Roku reaches the unreachable: "Our ad platform helps TV advertisers reach audiences that are increasingly unavailable through traditional TV advertising."
Now a lot of people have been betting against this company presuming it is just a matter of time before someone like Amazon (AMZN) builds a better mouse trap. Ten percent of the float is sold short. But the company just seems to get stronger and stronger every time a Disney (DIS) or a Viacom (VIAB) or a CBS (CBS) offers something outside the cable universe. It's the millennial TV investment and that's how come it can be up 17 points on a hideous day with better than expected earnings.
Finally there is T-Mobile (TMUS) . This stock has become a common green sighting in a sea of red in part because if the Sprint (S) deal falls apart - remember it is trying to merge with Sprint to have the best 5G network - the thinking is that it will zoom on its own because it is taking so much share.

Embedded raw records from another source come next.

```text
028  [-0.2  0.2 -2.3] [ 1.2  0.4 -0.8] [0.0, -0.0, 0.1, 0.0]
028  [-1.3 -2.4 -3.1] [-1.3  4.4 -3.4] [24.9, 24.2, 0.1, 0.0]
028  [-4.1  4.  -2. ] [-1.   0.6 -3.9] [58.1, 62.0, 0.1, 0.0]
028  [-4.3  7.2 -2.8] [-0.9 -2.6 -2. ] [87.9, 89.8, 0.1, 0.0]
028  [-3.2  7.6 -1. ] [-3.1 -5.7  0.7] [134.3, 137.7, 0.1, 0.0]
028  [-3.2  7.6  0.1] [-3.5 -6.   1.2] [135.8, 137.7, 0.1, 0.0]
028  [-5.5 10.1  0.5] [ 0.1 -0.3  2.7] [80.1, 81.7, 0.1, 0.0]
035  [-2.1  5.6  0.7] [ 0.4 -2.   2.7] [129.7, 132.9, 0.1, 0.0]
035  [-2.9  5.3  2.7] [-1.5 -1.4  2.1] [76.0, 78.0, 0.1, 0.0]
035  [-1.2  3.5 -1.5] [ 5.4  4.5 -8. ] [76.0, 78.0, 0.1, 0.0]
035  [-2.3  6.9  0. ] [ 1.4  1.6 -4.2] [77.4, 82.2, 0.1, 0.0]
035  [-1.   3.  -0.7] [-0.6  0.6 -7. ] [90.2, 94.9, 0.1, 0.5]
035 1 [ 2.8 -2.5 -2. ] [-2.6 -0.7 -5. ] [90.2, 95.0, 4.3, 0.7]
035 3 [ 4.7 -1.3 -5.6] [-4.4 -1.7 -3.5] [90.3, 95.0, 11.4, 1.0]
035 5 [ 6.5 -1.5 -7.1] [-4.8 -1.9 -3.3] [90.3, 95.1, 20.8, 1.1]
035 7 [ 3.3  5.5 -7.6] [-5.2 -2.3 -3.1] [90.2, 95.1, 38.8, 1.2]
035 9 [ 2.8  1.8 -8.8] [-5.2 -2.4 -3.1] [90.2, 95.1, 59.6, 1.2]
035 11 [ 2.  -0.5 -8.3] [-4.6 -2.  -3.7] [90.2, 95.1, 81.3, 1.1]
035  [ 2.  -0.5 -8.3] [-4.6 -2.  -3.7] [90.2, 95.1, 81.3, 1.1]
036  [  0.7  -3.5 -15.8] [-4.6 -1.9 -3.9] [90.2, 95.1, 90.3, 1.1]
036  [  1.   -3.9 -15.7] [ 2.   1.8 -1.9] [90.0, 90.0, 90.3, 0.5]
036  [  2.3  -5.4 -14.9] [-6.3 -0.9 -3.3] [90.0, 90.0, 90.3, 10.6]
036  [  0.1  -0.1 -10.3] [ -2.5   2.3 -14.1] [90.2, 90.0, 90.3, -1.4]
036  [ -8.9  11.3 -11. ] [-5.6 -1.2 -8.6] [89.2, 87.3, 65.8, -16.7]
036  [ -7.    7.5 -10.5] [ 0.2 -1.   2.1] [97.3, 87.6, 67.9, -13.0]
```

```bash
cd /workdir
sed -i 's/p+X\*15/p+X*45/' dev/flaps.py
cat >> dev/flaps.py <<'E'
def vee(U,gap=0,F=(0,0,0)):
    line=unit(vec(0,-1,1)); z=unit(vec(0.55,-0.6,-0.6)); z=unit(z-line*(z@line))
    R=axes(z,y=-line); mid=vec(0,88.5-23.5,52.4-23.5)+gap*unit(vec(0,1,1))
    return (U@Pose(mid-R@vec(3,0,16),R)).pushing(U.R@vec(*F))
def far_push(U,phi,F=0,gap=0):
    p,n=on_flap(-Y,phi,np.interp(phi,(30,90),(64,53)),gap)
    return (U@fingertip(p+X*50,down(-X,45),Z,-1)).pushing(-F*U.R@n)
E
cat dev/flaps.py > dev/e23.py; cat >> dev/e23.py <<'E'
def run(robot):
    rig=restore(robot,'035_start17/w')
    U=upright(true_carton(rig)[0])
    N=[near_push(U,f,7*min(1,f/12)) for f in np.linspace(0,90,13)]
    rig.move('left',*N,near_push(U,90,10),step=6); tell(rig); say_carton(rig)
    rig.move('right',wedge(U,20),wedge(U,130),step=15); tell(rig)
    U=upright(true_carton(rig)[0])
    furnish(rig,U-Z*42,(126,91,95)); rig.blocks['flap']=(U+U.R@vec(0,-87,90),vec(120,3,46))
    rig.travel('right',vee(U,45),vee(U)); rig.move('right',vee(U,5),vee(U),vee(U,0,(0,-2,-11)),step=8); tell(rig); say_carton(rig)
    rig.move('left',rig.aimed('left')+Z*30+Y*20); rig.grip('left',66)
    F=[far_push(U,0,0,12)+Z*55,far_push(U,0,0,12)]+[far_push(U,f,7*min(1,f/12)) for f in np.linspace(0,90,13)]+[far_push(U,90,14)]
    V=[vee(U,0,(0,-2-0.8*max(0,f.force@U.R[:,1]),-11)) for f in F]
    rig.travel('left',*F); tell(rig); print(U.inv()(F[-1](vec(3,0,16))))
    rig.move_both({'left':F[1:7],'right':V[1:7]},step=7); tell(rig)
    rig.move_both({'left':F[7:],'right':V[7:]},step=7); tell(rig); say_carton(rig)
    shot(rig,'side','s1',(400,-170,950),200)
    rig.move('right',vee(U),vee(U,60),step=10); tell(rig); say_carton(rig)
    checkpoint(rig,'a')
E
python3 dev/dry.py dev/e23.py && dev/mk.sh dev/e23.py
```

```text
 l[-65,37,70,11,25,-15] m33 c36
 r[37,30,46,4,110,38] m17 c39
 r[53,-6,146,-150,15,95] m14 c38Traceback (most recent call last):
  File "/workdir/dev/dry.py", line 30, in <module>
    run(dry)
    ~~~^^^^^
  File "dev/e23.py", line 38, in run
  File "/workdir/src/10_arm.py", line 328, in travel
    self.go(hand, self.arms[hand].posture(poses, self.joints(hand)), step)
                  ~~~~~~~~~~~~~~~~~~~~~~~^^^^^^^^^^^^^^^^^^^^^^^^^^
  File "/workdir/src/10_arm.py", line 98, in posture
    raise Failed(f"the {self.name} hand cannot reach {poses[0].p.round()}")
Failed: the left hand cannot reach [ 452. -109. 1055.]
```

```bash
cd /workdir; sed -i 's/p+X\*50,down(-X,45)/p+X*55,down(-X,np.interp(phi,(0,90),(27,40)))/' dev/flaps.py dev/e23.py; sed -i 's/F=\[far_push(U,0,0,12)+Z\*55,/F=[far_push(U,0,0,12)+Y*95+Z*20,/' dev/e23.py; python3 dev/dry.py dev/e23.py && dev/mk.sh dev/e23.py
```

I think that's true and T-Mobile isn't skipping a beat through the process, something I can't say for Sprint which seems to be a slow motion train wreck during the approval process, or lack of approval process.
Now you know I favor index funds as the best way to invest, specifically, and S&P index fund. I will never waver from that. But once you have built a nice index nest egg I think it is vital that you learn how to buy a stock and how to buy one when the stock market is down. Sometimes you have to start from the bottom up and search for great investments that you think will withstand a downturn.
Otherwise you can let the market tell you what 's worth examining. That's what ServiceNow, Workday, Splunk, Roku and T-Mobile are telling you what to do.
Now we know the proximate causes of hell week. You have had heard them ad nausea: the tariff increases scheduled for midnight and the humongous deal for the money-losing Uber. What's great about this self-servicing list? If you can survive hell week you can pretty much survive anything and that's just what these stocks did.